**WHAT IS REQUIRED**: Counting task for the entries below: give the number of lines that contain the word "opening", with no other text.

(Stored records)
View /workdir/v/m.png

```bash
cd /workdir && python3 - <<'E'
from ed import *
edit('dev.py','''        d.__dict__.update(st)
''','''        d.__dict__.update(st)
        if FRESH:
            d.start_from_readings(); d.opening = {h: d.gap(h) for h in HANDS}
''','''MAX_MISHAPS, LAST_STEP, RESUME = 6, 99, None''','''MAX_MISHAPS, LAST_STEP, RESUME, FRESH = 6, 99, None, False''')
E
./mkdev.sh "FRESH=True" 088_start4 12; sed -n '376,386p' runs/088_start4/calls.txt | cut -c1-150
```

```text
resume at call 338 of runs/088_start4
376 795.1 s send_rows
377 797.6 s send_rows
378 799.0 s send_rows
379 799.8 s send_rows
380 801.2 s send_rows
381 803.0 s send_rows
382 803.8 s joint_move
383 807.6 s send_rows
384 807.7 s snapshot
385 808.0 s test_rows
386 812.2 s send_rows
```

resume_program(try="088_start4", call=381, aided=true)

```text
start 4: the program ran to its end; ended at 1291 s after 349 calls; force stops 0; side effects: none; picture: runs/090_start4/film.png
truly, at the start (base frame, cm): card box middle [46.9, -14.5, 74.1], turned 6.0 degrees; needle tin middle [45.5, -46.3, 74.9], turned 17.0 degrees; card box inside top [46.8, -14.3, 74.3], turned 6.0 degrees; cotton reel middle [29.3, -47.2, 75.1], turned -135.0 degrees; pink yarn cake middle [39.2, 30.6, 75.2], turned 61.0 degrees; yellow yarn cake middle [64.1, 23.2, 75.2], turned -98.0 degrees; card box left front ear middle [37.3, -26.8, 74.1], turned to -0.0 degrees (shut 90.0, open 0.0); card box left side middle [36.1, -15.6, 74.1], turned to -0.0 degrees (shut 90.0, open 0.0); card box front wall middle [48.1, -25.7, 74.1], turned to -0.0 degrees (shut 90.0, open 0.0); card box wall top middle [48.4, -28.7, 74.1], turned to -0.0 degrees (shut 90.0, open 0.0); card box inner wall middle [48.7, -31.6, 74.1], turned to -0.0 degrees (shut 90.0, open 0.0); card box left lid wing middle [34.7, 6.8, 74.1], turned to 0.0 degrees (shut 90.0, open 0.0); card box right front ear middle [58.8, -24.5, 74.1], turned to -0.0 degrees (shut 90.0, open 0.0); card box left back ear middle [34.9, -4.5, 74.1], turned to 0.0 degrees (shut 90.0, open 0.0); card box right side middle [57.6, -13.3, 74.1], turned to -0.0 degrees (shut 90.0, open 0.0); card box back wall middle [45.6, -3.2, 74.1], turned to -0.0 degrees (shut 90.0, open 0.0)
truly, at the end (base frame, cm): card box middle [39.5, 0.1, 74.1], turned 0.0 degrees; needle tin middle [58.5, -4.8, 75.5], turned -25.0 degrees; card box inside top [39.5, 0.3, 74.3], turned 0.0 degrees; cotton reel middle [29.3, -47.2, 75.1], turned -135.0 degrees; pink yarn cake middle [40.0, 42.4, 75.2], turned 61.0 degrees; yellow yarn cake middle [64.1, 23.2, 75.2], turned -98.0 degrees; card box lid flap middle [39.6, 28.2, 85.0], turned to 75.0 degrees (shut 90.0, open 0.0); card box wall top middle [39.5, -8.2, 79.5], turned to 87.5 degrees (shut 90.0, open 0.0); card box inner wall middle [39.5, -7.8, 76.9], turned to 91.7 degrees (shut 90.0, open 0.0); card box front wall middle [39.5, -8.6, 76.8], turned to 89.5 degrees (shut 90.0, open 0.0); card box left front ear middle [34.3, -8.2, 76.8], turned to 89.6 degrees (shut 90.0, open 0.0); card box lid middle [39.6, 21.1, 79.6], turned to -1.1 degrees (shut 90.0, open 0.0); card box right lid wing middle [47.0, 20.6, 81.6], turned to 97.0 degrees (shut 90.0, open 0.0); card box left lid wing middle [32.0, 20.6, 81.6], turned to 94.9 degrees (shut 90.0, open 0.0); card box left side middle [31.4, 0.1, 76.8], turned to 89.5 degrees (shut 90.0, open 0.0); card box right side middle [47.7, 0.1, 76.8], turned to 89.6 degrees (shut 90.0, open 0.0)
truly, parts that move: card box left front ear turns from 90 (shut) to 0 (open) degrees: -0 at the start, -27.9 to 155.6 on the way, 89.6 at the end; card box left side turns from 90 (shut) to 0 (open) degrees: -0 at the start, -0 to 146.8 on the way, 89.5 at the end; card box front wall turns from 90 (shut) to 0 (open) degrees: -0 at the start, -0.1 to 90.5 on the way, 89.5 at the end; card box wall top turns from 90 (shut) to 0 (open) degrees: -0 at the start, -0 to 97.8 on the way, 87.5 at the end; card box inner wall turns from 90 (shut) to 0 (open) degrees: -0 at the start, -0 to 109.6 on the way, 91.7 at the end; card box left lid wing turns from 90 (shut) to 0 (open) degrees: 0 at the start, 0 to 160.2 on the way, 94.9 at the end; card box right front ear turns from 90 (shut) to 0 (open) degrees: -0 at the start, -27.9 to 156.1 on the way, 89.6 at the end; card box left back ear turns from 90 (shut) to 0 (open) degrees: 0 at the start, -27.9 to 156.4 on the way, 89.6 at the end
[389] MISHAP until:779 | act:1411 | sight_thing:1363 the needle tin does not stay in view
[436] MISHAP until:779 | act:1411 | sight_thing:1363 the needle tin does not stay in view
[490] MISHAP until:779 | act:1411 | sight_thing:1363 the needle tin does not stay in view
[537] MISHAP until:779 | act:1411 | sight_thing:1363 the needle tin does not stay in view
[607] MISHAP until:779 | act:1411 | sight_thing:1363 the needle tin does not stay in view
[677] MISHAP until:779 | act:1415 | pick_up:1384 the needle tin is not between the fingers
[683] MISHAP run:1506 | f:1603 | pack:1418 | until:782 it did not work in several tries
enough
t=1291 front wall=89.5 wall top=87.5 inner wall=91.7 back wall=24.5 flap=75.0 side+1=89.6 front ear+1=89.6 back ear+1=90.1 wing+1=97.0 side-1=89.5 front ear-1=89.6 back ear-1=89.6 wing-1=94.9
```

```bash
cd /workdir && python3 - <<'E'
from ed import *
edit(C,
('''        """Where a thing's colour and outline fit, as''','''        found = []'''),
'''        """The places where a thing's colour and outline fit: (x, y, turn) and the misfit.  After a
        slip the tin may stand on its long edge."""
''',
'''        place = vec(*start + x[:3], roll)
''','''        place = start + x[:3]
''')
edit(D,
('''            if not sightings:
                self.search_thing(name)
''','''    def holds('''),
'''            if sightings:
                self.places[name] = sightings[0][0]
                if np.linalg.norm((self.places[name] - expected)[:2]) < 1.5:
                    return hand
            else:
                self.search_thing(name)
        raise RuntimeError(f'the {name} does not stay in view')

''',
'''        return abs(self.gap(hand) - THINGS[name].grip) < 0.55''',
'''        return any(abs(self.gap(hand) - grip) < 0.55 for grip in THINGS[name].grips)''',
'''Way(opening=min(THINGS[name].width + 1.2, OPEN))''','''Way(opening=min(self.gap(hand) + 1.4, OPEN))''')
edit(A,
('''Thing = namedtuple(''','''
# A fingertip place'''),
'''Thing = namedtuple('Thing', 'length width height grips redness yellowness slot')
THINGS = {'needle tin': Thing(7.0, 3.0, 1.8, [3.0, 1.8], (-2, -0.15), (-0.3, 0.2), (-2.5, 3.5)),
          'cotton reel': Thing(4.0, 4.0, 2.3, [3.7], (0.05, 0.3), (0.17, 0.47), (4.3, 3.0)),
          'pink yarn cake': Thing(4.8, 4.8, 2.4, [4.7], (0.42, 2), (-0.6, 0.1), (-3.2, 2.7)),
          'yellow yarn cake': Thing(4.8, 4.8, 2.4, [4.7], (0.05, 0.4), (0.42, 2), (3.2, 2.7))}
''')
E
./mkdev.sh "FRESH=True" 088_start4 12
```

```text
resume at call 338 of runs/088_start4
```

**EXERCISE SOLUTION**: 2